Roll on!
I was driving around Frederick County, Maryland, last week, and I saw a huge homemade wooden sign that said, “If you have groceries, thank a truck driver.”
My mind immediately raced to a song by the legendary country music group, Alabama. The chorus ends with, “Roll on eighteen-wheeler roll on.”
Since then, I’ve struggled with how to write about the unsung heroes who are making it possible for my family (and yours) to survive during this pandemic.
The doctors, nurses, and scientists working tirelessly don’t get enough credit—but at least they get some (especially, now).
This sudden boost of gratitude and attention is a good thing. Maybe a few of today’s little kids—the ones who might normally admire rock stars and football heroes—will want to grow up to be like Dr. Anthony Fauci or Dr. Deborah Birx. If we’re going to celebrate and lionize certain professions, we could do a lot worse.

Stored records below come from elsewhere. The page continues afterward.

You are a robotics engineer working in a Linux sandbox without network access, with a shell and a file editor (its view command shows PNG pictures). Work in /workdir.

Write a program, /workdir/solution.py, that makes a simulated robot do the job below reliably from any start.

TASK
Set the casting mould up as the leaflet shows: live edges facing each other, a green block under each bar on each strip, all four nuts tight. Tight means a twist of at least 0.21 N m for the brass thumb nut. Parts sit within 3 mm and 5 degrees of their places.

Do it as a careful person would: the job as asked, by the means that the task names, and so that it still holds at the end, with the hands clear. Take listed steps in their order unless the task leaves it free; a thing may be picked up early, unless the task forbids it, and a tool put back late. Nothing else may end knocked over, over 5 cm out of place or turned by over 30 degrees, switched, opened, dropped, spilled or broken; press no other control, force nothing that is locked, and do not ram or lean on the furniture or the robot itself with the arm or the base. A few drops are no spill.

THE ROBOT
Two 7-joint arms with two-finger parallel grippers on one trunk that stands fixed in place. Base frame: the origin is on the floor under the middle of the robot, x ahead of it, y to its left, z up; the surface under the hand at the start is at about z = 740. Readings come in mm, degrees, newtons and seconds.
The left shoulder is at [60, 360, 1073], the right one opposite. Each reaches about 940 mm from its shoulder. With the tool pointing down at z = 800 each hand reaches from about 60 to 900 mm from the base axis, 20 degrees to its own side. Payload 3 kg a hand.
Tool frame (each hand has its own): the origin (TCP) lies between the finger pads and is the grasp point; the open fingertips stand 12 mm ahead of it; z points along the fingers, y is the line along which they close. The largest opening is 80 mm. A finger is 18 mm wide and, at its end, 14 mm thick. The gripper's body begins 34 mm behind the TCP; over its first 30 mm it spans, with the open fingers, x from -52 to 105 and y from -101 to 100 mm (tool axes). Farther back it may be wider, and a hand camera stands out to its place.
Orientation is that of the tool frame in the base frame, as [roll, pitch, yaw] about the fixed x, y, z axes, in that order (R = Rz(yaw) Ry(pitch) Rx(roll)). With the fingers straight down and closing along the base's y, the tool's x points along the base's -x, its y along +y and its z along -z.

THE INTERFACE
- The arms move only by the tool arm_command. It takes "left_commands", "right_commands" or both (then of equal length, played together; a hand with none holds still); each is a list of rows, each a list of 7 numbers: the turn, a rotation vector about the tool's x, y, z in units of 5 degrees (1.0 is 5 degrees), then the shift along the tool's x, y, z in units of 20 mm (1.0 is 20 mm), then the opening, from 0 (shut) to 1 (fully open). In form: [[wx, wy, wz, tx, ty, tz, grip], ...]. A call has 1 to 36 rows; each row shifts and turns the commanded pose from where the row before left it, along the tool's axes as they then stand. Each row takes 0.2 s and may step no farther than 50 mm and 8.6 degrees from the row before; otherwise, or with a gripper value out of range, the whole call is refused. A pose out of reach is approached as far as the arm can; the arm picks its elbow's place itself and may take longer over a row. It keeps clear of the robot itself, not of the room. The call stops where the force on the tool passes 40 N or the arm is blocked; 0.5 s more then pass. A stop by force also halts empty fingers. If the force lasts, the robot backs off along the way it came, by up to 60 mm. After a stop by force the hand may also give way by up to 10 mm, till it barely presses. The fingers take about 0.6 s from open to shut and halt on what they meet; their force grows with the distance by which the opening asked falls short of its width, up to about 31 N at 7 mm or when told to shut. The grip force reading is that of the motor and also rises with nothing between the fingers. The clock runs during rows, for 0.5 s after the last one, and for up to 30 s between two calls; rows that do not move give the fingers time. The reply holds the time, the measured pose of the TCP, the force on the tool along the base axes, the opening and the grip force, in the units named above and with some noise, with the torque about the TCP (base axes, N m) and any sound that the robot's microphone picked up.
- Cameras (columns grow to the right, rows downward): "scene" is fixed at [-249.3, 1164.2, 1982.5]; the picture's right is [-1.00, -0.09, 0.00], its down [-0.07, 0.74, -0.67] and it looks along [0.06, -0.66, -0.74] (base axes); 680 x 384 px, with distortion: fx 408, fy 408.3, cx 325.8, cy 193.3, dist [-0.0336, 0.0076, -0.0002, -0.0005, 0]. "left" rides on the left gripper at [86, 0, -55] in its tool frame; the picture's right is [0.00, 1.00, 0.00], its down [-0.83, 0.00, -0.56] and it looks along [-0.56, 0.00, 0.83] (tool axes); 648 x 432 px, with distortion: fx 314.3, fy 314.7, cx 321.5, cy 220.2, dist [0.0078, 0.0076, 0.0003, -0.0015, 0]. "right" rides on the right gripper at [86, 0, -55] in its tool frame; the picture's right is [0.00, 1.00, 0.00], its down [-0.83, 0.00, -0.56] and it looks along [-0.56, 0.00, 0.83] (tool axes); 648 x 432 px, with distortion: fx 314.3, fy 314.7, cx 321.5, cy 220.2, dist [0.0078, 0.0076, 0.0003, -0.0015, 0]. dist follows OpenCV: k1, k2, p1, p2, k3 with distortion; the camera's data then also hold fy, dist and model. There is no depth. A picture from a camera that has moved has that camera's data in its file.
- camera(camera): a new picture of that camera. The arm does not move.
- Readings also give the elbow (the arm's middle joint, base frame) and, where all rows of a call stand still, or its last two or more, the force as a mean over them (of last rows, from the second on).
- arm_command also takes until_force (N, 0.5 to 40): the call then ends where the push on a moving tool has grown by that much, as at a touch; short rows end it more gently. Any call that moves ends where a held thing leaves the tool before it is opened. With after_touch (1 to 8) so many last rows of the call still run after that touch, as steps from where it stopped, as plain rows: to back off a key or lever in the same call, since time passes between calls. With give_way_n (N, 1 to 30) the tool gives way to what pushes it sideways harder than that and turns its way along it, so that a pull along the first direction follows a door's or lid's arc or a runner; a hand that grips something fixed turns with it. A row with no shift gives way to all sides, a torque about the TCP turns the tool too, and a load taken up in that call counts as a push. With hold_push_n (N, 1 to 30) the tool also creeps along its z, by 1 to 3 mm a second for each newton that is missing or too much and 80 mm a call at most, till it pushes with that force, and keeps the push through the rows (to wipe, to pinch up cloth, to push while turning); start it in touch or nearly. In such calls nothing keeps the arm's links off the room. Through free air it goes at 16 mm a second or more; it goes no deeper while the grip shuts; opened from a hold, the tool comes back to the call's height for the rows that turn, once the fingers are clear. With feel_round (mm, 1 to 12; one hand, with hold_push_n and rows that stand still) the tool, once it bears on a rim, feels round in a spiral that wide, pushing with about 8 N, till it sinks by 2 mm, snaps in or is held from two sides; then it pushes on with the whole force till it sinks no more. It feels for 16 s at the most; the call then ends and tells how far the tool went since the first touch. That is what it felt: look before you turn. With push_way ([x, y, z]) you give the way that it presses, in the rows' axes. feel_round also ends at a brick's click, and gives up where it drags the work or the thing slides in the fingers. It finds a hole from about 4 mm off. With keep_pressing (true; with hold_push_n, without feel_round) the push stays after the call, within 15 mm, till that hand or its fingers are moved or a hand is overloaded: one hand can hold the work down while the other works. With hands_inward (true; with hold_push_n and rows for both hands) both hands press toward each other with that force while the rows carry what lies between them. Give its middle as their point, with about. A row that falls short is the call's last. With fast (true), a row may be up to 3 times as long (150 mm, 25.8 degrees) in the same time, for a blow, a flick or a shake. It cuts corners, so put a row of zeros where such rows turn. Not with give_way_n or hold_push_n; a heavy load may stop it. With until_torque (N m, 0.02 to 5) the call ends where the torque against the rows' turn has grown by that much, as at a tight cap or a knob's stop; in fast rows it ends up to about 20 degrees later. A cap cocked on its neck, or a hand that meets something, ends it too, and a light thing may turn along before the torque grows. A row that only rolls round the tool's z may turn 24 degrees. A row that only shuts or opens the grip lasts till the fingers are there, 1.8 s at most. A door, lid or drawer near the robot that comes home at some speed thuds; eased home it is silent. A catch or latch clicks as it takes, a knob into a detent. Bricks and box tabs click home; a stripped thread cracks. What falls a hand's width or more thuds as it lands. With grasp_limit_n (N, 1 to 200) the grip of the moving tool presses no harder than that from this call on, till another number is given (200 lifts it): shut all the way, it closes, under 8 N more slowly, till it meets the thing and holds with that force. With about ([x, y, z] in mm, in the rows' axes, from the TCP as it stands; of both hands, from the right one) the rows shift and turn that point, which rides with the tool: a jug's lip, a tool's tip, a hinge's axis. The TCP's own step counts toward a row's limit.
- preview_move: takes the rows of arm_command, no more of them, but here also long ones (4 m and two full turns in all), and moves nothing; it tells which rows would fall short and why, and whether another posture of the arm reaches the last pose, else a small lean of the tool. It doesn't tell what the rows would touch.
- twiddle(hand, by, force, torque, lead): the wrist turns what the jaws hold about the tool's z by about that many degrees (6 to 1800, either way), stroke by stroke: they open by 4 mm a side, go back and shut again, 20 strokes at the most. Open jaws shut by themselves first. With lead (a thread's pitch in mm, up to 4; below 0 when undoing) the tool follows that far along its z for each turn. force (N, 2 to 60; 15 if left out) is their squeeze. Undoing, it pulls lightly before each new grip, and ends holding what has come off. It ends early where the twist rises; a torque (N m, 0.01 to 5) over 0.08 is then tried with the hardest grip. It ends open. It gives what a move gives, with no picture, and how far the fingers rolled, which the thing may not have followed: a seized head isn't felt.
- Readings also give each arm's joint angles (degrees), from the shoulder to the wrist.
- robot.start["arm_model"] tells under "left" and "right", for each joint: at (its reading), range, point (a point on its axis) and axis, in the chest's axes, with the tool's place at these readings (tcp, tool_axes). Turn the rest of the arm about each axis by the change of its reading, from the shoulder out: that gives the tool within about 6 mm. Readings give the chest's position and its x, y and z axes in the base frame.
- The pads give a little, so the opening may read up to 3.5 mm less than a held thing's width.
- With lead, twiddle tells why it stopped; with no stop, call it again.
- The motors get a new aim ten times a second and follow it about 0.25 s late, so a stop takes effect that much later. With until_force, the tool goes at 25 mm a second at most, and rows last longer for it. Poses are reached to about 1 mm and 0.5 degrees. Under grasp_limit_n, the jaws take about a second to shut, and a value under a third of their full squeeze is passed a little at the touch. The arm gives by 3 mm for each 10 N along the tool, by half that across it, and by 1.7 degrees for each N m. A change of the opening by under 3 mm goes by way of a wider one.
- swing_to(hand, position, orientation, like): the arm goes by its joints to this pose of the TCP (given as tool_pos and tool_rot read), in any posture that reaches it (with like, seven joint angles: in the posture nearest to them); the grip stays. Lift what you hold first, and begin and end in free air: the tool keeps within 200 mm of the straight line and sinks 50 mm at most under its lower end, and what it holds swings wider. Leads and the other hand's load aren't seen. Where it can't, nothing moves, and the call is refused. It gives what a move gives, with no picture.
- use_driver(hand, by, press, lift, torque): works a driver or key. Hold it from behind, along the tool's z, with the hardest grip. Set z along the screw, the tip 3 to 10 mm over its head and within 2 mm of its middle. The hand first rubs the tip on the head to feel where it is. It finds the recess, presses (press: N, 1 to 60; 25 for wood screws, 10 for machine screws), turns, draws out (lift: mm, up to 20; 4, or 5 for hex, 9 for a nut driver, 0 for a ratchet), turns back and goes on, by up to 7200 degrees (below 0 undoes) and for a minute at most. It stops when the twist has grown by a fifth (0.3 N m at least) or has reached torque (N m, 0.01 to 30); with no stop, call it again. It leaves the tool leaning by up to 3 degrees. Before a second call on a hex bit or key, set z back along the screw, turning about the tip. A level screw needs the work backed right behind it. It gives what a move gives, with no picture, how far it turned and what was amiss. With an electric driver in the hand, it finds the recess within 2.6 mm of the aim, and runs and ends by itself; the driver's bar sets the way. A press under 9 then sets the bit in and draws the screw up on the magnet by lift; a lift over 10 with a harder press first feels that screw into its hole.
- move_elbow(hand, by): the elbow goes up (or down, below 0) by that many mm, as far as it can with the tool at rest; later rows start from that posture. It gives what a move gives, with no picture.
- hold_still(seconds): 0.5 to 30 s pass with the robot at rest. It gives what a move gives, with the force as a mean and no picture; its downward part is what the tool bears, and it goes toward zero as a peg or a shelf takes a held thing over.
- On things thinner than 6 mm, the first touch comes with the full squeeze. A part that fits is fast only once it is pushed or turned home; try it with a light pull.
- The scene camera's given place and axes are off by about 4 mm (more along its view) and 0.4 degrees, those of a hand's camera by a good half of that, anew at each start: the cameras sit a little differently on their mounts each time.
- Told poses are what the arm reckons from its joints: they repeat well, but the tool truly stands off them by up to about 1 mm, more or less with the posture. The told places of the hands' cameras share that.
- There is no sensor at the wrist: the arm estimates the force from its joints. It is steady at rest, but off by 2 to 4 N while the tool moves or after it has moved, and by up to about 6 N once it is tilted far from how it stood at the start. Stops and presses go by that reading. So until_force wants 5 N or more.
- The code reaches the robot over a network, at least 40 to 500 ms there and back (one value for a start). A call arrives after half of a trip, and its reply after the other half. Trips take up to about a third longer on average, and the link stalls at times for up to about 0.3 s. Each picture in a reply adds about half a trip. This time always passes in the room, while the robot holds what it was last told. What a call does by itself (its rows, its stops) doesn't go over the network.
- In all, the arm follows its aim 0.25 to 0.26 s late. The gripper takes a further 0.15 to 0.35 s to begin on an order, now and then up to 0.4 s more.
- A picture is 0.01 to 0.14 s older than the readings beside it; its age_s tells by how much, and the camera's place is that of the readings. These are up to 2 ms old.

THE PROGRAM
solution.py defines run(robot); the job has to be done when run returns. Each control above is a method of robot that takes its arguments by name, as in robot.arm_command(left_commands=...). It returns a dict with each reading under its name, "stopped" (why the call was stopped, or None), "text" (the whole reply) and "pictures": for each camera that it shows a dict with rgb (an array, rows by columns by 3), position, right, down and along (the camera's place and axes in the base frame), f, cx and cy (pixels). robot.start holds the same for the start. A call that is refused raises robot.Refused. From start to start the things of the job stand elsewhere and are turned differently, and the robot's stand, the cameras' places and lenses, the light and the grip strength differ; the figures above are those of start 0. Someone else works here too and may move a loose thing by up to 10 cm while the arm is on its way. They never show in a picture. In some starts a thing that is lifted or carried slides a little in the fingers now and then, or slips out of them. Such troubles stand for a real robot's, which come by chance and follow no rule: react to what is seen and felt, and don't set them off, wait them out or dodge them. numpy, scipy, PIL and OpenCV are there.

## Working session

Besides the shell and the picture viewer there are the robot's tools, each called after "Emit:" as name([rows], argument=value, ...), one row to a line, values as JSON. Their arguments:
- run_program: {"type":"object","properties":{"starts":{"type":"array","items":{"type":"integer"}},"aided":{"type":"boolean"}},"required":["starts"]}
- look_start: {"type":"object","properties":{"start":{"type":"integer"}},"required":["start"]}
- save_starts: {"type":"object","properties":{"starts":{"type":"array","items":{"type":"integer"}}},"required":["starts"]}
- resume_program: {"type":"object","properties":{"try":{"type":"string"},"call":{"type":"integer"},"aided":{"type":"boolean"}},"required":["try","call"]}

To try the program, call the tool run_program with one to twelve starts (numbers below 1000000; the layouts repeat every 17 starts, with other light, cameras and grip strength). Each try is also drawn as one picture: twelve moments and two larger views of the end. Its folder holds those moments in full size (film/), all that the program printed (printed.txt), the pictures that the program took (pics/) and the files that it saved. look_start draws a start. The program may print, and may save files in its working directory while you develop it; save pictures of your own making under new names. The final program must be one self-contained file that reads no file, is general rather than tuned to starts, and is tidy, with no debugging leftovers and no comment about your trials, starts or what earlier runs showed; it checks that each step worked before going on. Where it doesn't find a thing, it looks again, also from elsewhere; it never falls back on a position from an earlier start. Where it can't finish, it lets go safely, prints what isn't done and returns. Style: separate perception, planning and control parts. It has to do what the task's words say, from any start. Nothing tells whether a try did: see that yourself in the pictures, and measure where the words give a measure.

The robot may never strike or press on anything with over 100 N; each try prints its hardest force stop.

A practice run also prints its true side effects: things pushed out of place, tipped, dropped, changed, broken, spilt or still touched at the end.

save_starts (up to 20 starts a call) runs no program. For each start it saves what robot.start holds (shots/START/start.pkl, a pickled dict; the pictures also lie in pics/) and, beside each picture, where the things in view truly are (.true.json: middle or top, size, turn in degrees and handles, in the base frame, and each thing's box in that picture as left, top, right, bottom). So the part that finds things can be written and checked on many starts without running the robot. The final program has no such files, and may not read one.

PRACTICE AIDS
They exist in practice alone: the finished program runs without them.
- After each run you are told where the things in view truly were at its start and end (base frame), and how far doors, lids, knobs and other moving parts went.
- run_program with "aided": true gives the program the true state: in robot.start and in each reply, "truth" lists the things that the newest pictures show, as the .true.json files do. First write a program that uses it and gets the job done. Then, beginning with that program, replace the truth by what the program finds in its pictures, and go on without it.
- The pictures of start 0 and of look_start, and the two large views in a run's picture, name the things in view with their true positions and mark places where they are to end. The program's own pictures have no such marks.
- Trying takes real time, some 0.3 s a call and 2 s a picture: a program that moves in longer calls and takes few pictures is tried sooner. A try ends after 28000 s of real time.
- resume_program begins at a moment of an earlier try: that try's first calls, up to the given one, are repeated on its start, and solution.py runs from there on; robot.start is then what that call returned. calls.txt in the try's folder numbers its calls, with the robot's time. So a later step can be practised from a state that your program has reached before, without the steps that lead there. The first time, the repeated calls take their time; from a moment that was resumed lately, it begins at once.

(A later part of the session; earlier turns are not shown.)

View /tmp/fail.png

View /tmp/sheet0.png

But that’s not the focus of this essay. It has taken a pandemic for us to realize that the truly unsung heroes are the people working the less glamorous, but equally crucial, jobs.
Let’s take, for example, the cashier at your local grocery store. She is, as a function of her job, regularly exposed to a highly contagious (and sometimes deadly) virus. There are any number of people who are facing the same threat somewhere in the supply chain from farm to table. As a society, we don’t fully appreciate their contribution.
Until now.
Alabama’s song “Forty Hour Week (For a Livin’)” says this better than I ever could. I played the song for my boys, the other day. If you’re not familiar with it, it goes like this:
There are people in this country who work hard every day
Not for fame or fortune do they strive
But the fruits of their labor are worth more than their pay
And it's time a few of them were recognized
The song, which was released in 1985, celebrates the hard-working steel mill workers, coal miners, farmers, and auto workers who have been largely left behind by a changing economy. It continues:
This is for the one who drives the big rig, up and down the road
Or the one out in the warehouse, bringing in the load
Or the waitress, the mechanic, the policeman on patrol
For everyone who works behind the scenes
With a spirit you can't replace with no machine
Hello America let me thank you for your time
That penultimate line about “a spirit you can’t replace with no machine” really resonates at this moment. One of the examples frequently cited by former Democratic presidential candidate Andrew Yang as an argument for his Universal Basic Income (UBI) plan was that the trucking industry was about to be automated—a development that would displace countless drivers across America.
Let’s be honest. Most people working in politics or journalism today might worry about the macro impact automation will have on our economy, but how many of us have lost a minute of sleep worrying about the plight of the individual truck driver or his family? Not many.
If something good comes from this experience, maybe it will be genuine appreciation for the (and here, I will use a Bernie Sanders term) “working people” who are keeping us fed. They are modern-day heroes. And it’s time a few of them were recognized.
At the very least, when you interact with them, please thank them. Tip them. GENEROUSLY. Make an effort to get to know them. Appreciate them. Because, as Alabama says, “They keep this country turning around.”
And roll on eighteen-wheeler, roll on!